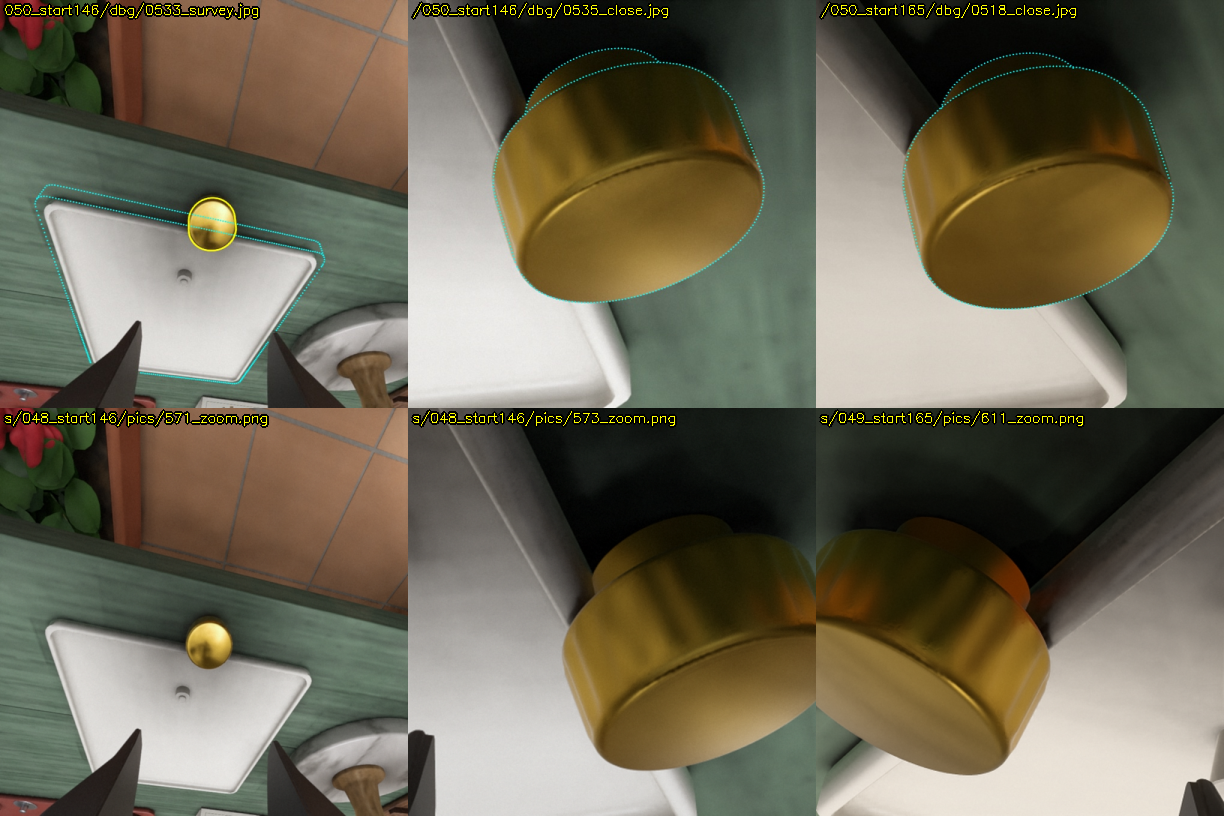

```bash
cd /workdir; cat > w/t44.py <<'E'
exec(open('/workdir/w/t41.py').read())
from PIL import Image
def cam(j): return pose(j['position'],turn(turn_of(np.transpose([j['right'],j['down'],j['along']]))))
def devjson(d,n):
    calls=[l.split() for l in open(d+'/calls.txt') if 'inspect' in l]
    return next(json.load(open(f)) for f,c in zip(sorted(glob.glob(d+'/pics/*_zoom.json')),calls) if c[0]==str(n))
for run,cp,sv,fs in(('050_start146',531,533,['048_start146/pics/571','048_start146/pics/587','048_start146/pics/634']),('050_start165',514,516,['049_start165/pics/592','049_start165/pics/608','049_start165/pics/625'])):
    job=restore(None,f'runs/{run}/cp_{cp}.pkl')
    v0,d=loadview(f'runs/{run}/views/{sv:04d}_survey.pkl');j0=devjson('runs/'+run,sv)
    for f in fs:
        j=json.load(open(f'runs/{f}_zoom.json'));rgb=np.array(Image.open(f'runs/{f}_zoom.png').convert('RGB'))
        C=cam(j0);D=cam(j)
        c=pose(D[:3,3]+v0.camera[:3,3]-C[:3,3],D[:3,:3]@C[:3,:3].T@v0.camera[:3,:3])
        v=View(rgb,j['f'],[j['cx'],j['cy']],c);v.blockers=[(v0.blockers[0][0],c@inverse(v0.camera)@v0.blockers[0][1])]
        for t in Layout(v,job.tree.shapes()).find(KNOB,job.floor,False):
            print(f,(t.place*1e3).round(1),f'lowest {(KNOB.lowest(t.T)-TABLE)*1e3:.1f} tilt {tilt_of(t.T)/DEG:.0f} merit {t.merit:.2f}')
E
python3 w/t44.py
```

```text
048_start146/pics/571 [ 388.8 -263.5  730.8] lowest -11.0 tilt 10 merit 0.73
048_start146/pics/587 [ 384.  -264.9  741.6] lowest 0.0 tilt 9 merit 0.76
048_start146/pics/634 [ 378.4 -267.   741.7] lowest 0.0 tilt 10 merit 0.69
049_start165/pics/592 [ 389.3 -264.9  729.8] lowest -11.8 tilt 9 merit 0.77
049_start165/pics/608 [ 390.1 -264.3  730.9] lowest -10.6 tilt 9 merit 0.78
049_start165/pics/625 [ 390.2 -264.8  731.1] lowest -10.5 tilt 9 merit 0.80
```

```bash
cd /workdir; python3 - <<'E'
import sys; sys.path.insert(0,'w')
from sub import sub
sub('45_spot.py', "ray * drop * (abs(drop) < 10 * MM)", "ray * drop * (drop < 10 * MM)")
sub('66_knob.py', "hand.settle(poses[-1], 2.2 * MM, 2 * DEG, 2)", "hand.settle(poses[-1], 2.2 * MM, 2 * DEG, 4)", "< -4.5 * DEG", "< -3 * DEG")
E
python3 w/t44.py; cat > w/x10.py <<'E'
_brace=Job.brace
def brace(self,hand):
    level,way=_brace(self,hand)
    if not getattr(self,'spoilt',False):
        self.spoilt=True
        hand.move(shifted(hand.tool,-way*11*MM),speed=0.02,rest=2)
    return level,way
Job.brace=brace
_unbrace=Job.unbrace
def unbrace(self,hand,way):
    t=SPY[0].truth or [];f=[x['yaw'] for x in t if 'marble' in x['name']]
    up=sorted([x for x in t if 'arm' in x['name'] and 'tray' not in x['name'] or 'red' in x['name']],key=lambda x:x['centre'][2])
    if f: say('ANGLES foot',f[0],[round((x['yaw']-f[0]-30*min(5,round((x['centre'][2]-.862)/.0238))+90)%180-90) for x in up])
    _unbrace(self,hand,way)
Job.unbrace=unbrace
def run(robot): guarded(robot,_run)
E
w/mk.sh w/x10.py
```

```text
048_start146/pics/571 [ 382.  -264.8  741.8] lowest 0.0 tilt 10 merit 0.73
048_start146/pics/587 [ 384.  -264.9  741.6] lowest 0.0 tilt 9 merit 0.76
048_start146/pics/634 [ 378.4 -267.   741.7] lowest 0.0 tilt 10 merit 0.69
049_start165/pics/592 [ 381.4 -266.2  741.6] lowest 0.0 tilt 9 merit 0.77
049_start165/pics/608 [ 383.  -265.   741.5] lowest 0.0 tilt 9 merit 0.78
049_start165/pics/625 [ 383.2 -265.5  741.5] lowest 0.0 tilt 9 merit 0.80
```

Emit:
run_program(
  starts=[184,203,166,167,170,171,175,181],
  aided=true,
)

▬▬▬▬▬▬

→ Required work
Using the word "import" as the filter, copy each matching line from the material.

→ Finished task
from PIL import Image
import sys; sys.path.insert(0,'w')
from sub import sub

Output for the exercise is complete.